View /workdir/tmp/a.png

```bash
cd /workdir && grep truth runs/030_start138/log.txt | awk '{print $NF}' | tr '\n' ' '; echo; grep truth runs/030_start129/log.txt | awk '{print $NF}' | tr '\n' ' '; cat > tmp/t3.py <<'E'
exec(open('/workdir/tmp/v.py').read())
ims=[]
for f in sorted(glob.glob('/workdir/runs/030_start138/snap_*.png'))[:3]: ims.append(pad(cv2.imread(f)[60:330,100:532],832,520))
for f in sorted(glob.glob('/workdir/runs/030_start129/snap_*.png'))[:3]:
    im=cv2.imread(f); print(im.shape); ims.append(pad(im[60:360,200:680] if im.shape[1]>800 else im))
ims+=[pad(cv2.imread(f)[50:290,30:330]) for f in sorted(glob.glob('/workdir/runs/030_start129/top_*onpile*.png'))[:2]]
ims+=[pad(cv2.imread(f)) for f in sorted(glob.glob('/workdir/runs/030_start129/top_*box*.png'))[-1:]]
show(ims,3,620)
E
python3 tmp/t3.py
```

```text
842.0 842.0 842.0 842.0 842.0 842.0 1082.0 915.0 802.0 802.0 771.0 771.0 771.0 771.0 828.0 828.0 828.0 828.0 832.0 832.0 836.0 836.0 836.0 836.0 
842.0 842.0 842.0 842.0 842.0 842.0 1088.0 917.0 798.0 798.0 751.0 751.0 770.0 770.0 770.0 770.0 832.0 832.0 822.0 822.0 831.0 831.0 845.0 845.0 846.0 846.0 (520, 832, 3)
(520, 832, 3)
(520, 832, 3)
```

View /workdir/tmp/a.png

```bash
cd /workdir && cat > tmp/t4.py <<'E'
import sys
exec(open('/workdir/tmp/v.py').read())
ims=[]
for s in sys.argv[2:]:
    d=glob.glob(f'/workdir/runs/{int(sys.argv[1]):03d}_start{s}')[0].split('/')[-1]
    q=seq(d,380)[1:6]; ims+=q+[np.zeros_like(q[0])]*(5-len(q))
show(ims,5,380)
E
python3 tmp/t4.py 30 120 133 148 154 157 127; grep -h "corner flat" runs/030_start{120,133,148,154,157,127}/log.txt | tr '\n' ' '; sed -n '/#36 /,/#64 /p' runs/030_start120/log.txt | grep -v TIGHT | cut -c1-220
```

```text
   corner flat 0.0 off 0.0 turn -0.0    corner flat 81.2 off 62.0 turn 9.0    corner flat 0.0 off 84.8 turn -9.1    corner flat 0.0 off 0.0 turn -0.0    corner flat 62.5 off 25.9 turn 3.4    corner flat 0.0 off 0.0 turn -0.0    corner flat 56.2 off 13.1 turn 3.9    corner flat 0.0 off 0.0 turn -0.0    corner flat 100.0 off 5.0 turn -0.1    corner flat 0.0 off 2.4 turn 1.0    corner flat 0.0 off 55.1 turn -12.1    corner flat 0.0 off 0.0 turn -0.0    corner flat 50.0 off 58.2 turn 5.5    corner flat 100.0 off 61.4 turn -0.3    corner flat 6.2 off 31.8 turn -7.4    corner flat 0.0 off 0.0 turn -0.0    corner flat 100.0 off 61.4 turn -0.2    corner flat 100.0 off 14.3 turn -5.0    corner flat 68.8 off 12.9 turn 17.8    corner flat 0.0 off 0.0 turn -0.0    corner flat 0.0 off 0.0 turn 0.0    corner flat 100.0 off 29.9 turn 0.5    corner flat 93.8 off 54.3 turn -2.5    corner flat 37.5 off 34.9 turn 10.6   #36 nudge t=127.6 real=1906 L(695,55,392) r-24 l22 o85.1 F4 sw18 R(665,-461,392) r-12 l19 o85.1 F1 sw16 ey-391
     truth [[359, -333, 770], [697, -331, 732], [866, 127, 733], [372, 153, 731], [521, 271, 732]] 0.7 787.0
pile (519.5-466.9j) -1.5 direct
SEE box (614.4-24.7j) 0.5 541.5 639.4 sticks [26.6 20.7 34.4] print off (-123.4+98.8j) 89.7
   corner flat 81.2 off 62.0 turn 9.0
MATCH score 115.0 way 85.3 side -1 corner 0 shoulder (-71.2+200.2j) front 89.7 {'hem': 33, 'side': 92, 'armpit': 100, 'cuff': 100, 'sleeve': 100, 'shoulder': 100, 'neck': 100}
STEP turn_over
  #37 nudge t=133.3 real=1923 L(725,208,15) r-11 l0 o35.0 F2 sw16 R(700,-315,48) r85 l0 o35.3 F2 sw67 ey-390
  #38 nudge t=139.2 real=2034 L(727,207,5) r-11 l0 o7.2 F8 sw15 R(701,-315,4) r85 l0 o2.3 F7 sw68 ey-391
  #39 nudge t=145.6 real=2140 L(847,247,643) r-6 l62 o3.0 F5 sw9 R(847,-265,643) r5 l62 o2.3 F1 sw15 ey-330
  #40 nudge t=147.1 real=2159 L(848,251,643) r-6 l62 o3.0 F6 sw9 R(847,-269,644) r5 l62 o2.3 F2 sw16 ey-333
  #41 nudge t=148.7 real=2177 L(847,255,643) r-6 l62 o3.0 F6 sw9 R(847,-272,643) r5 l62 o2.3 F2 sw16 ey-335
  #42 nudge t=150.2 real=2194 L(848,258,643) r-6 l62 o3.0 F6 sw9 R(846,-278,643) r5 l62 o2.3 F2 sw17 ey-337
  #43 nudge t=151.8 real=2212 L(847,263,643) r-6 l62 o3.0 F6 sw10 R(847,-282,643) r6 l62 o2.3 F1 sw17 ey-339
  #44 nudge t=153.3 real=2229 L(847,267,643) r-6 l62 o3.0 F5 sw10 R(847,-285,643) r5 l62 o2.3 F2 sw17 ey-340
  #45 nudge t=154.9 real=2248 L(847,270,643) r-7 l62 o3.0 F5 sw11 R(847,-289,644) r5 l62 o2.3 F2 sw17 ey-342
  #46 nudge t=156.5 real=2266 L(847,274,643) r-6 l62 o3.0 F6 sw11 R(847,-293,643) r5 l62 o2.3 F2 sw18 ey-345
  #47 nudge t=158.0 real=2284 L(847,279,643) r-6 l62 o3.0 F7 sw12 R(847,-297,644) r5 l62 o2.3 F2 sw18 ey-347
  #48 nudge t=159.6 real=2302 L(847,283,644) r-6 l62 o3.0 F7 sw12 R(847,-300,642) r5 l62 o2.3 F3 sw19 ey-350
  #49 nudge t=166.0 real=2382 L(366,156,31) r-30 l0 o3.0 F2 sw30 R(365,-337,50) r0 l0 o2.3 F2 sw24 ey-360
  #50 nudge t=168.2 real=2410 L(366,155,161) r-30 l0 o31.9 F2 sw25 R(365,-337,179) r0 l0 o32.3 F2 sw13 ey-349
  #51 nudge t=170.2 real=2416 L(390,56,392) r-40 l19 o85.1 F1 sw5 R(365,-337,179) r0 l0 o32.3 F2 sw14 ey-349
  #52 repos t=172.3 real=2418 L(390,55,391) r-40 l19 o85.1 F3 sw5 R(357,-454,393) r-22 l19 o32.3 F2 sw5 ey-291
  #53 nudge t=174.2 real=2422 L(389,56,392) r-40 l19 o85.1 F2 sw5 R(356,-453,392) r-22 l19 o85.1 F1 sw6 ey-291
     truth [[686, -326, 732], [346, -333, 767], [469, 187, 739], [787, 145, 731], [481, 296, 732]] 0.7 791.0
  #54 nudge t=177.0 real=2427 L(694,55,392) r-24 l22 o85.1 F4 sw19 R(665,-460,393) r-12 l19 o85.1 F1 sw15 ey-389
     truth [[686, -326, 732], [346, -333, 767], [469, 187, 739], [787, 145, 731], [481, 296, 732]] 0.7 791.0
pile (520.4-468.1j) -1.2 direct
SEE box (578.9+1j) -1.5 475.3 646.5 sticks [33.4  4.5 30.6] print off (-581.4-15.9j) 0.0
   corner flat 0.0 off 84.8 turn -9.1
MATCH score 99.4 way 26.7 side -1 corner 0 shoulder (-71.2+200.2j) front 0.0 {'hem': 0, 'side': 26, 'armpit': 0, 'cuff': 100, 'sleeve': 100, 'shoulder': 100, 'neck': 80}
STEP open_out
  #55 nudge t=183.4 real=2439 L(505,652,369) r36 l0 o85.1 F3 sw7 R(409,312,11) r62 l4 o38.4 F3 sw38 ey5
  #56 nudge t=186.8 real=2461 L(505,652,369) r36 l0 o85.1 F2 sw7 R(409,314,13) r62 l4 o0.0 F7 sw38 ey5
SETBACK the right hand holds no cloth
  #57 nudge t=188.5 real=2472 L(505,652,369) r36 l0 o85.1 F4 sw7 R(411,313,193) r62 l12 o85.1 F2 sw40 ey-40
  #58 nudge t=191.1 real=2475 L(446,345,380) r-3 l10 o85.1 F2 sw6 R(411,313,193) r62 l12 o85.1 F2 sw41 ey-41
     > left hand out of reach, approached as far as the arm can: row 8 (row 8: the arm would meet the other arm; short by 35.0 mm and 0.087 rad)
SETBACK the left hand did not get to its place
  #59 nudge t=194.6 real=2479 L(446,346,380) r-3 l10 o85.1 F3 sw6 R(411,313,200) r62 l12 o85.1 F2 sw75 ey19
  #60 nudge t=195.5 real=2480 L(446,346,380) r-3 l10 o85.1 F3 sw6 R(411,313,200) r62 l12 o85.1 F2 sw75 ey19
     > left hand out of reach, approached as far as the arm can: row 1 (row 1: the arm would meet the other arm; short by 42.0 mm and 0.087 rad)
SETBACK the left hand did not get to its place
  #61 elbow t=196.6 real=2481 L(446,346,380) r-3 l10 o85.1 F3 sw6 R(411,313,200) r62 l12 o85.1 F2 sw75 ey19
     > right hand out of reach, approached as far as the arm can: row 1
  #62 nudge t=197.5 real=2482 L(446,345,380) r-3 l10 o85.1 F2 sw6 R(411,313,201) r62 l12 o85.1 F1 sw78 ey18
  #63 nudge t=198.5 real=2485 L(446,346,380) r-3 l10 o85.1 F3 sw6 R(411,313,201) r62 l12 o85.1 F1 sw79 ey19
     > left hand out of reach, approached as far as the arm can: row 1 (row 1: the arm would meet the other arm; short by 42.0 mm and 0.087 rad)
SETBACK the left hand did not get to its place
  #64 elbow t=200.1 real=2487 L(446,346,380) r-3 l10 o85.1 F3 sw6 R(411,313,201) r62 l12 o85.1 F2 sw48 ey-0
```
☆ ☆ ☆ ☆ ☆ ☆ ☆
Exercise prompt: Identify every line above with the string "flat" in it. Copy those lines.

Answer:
python3 tmp/t4.py 30 120 133 148 154 157 127; grep -h "corner flat" runs/030_start{120,133,148,154,157,127}/log.txt | tr '\n' ' '; sed -n '/#36 /,/#64 /p' runs/030_start120/log.txt | grep -v TIGHT | cut -c1-220
   corner flat 0.0 off 0.0 turn -0.0    corner flat 81.2 off 62.0 turn 9.0    corner flat 0.0 off 84.8 turn -9.1    corner flat 0.0 off 0.0 turn -0.0    corner flat 62.5 off 25.9 turn 3.4    corner flat 0.0 off 0.0 turn -0.0    corner flat 56.2 off 13.1 turn 3.9    corner flat 0.0 off 0.0 turn -0.0    corner flat 100.0 off 5.0 turn -0.1    corner flat 0.0 off 2.4 turn 1.0    corner flat 0.0 off 55.1 turn -12.1    corner flat 0.0 off 0.0 turn -0.0    corner flat 50.0 off 58.2 turn 5.5    corner flat 100.0 off 61.4 turn -0.3    corner flat 6.2 off 31.8 turn -7.4    corner flat 0.0 off 0.0 turn -0.0    corner flat 100.0 off 61.4 turn -0.2    corner flat 100.0 off 14.3 turn -5.0    corner flat 68.8 off 12.9 turn 17.8    corner flat 0.0 off 0.0 turn -0.0    corner flat 0.0 off 0.0 turn 0.0    corner flat 100.0 off 29.9 turn 0.5    corner flat 93.8 off 54.3 turn -2.5    corner flat 37.5 off 34.9 turn 10.6   #36 nudge t=127.6 real=1906 L(695,55,392) r-24 l22 o85.1 F4 sw18 R(665,-461,392) r-12 l19 o85.1 F1 sw16 ey-391
   corner flat 81.2 off 62.0 turn 9.0
   corner flat 0.0 off 84.8 turn -9.1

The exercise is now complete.